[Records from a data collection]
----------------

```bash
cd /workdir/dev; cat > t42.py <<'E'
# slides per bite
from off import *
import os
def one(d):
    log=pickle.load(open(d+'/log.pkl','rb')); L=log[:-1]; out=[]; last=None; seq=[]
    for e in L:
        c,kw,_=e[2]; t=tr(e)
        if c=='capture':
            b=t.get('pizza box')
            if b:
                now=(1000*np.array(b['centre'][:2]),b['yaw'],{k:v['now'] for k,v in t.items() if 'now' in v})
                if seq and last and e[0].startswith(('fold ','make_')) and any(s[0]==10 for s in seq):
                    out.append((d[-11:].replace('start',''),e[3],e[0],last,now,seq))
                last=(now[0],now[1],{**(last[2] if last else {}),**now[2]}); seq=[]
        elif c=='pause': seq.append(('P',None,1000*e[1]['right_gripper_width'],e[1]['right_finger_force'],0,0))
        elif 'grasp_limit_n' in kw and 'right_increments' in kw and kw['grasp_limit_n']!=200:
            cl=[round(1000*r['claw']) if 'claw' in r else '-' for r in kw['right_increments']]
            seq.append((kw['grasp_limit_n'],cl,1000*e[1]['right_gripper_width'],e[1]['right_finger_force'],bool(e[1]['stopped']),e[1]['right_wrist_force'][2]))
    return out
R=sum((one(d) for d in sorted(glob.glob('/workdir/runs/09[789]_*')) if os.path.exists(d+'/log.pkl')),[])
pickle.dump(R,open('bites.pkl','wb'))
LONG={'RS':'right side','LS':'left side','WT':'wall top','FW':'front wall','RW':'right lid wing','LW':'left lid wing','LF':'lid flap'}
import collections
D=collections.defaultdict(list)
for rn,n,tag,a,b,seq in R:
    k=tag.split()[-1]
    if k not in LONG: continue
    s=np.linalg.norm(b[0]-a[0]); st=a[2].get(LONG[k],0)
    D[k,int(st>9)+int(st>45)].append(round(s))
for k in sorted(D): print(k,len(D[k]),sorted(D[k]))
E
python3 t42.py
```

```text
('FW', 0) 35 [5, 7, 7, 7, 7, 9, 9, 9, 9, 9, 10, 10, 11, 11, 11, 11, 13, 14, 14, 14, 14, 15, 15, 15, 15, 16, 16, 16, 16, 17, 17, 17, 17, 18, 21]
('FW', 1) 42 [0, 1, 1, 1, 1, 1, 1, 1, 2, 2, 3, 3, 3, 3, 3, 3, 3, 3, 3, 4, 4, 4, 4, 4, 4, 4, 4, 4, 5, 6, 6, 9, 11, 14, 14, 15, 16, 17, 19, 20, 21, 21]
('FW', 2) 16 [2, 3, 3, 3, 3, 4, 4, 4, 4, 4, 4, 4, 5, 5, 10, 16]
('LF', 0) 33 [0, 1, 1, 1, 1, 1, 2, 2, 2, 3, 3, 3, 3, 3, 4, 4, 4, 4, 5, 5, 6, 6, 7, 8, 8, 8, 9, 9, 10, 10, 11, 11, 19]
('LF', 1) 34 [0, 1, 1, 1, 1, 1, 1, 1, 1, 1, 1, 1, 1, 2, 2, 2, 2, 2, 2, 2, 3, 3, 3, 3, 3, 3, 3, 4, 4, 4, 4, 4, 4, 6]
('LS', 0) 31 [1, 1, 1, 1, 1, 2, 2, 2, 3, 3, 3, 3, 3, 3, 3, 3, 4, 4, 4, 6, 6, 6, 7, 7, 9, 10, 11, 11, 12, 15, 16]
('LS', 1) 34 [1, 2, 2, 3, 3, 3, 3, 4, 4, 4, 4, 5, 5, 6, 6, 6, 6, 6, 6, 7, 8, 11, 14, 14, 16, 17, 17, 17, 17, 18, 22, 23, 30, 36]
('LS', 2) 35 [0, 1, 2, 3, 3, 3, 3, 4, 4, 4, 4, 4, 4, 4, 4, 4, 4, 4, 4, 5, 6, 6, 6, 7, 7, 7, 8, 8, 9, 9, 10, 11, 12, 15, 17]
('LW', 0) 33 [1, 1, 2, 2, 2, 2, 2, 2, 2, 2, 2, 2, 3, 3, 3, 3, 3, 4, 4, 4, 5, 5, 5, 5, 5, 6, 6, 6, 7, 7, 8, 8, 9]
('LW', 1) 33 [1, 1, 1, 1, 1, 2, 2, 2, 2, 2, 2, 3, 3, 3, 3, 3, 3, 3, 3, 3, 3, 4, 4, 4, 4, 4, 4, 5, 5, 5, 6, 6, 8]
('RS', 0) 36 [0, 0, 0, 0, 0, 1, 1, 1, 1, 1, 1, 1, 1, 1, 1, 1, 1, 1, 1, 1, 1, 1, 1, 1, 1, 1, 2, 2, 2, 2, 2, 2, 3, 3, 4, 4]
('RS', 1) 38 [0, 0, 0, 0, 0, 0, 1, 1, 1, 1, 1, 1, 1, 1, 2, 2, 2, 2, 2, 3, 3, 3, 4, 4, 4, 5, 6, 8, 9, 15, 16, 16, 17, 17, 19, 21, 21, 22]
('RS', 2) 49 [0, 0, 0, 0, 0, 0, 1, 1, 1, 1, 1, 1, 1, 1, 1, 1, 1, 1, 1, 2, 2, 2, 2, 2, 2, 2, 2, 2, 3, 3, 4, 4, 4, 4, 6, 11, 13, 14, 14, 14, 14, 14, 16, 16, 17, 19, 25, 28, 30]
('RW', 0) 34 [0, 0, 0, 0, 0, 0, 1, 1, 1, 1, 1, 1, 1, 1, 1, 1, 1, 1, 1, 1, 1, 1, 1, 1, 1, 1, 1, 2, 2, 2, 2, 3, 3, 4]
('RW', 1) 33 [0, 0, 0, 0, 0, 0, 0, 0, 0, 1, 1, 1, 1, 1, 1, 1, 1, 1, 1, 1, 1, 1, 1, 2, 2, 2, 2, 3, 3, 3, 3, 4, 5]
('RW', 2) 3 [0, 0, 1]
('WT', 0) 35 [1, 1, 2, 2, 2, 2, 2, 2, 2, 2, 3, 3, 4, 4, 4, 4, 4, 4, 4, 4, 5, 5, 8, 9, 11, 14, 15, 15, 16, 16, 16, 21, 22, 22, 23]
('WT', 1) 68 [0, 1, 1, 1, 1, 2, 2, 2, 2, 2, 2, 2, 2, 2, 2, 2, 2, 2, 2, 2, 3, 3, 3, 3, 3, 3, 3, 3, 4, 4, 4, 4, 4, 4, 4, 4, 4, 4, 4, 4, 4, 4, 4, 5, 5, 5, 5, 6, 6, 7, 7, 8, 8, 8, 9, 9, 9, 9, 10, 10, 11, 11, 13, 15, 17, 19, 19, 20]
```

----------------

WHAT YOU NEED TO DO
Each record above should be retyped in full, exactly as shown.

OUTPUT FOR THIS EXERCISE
```bash
cd /workdir/dev; cat > t42.py <<'E'
# slides per bite
from off import *
import os
def one(d):
    log=pickle.load(open(d+'/log.pkl','rb')); L=log[:-1]; out=[]; last=None; seq=[]
    for e in L:
        c,kw,_=e[2]; t=tr(e)
        if c=='capture':
            b=t.get('pizza box')
            if b:
                now=(1000*np.array(b['centre'][:2]),b['yaw'],{k:v['now'] for k,v in t.items() if 'now' in v})
                if seq and last and e[0].startswith(('fold ','make_')) and any(s[0]==10 for s in seq):
                    out.append((d[-11:].replace('start',''),e[3],e[0],last,now,seq))
                last=(now[0],now[1],{**(last[2] if last else {}),**now[2]}); seq=[]
        elif c=='pause': seq.append(('P',None,1000*e[1]['right_gripper_width'],e[1]['right_finger_force'],0,0))
        elif 'grasp_limit_n' in kw and 'right_increments' in kw and kw['grasp_limit_n']!=200:
            cl=[round(1000*r['claw']) if 'claw' in r else '-' for r in kw['right_increments']]
            seq.append((kw['grasp_limit_n'],cl,1000*e[1]['right_gripper_width'],e[1]['right_finger_force'],bool(e[1]['stopped']),e[1]['right_wrist_force'][2]))
    return out
R=sum((one(d) for d in sorted(glob.glob('/workdir/runs/09[789]_*')) if os.path.exists(d+'/log.pkl')),[])
pickle.dump(R,open('bites.pkl','wb'))
LONG={'RS':'right side','LS':'left side','WT':'wall top','FW':'front wall','RW':'right lid wing','LW':'left lid wing','LF':'lid flap'}
import collections
D=collections.defaultdict(list)
for rn,n,tag,a,b,seq in R:
    k=tag.split()[-1]
    if k not in LONG: continue
    s=np.linalg.norm(b[0]-a[0]); st=a[2].get(LONG[k],0)
    D[k,int(st>9)+int(st>45)].append(round(s))
for k in sorted(D): print(k,len(D[k]),sorted(D[k]))
E
python3 t42.py
```

```text
('FW', 0) 35 [5, 7, 7, 7, 7, 9, 9, 9, 9, 9, 10, 10, 11, 11, 11, 11, 13, 14, 14, 14, 14, 15, 15, 15, 15, 16, 16, 16, 16, 17, 17, 17, 17, 18, 21]
('FW', 1) 42 [0, 1, 1, 1, 1, 1, 1, 1, 2, 2, 3, 3, 3, 3, 3, 3, 3, 3, 3, 4, 4, 4, 4, 4, 4, 4, 4, 4, 5, 6, 6, 9, 11, 14, 14, 15, 16, 17, 19, 20, 21, 21]
('FW', 2) 16 [2, 3, 3, 3, 3, 4, 4, 4, 4, 4, 4, 4, 5, 5, 10, 16]
('LF', 0) 33 [0, 1, 1, 1, 1, 1, 2, 2, 2, 3, 3, 3, 3, 3, 4, 4, 4, 4, 5, 5, 6, 6, 7, 8, 8, 8, 9, 9, 10, 10, 11, 11, 19]
('LF', 1) 34 [0, 1, 1, 1, 1, 1, 1, 1, 1, 1, 1, 1, 1, 2, 2, 2, 2, 2, 2, 2, 3, 3, 3, 3, 3, 3, 3, 4, 4, 4, 4, 4, 4, 6]
('LS', 0) 31 [1, 1, 1, 1, 1, 2, 2, 2, 3, 3, 3, 3, 3, 3, 3, 3, 4, 4, 4, 6, 6, 6, 7, 7, 9, 10, 11, 11, 12, 15, 16]
('LS', 1) 34 [1, 2, 2, 3, 3, 3, 3, 4, 4, 4, 4, 5, 5, 6, 6, 6, 6, 6, 6, 7, 8, 11, 14, 14, 16, 17, 17, 17, 17, 18, 22, 23, 30, 36]
('LS', 2) 35 [0, 1, 2, 3, 3, 3, 3, 4, 4, 4, 4, 4, 4, 4, 4, 4, 4, 4, 4, 5, 6, 6, 6, 7, 7, 7, 8, 8, 9, 9, 10, 11, 12, 15, 17]
('LW', 0) 33 [1, 1, 2, 2, 2, 2, 2, 2, 2, 2, 2, 2, 3, 3, 3, 3, 3, 4, 4, 4, 5, 5, 5, 5, 5, 6, 6, 6, 7, 7, 8, 8, 9]
('LW', 1) 33 [1, 1, 1, 1, 1, 2, 2, 2, 2, 2, 2, 3, 3, 3, 3, 3, 3, 3, 3, 3, 3, 4, 4, 4, 4, 4, 4, 5, 5, 5, 6, 6, 8]
('RS', 0) 36 [0, 0, 0, 0, 0, 1, 1, 1, 1, 1, 1, 1, 1, 1, 1, 1, 1, 1, 1, 1, 1, 1, 1, 1, 1, 1, 2, 2, 2, 2, 2, 2, 3, 3, 4, 4]
('RS', 1) 38 [0, 0, 0, 0, 0, 0, 1, 1, 1, 1, 1, 1, 1, 1, 2, 2, 2, 2, 2, 3, 3, 3, 4, 4, 4, 5, 6, 8, 9, 15, 16, 16, 17, 17, 19, 21, 21, 22]
('RS', 2) 49 [0, 0, 0, 0, 0, 0, 1, 1, 1, 1, 1, 1, 1, 1, 1, 1, 1, 1, 1, 2, 2, 2, 2, 2, 2, 2, 2, 2, 3, 3, 4, 4, 4, 4, 6, 11, 13, 14, 14, 14, 14, 14, 16, 16, 17, 19, 25, 28, 30]
('RW', 0) 34 [0, 0, 0, 0, 0, 0, 1, 1, 1, 1, 1, 1, 1, 1, 1, 1, 1, 1, 1, 1, 1, 1, 1, 1, 1, 1, 1, 2, 2, 2, 2, 3, 3, 4]
('RW', 1) 33 [0, 0, 0, 0, 0, 0, 0, 0, 0, 1, 1, 1, 1, 1, 1, 1, 1, 1, 1, 1, 1, 1, 1, 2, 2, 2, 2, 3, 3, 3, 3, 4, 5]
('RW', 2) 3 [0, 0, 1]
('WT', 0) 35 [1, 1, 2, 2, 2, 2, 2, 2, 2, 2, 3, 3, 4, 4, 4, 4, 4, 4, 4, 4, 5, 5, 8, 9, 11, 14, 15, 15, 16, 16, 16, 21, 22, 22, 23]
('WT', 1) 68 [0, 1, 1, 1, 1, 2, 2, 2, 2, 2, 2, 2, 2, 2, 2, 2, 2, 2, 2, 2, 3, 3, 3, 3, 3, 3, 3, 3, 4, 4, 4, 4, 4, 4, 4, 4, 4, 4, 4, 4, 4, 4, 4, 5, 5, 5, 5, 6, 6, 7, 7, 8, 8, 8, 9, 9, 9, 9, 10, 10, 11, 11, 13, 15, 17, 19, 19, 20]
```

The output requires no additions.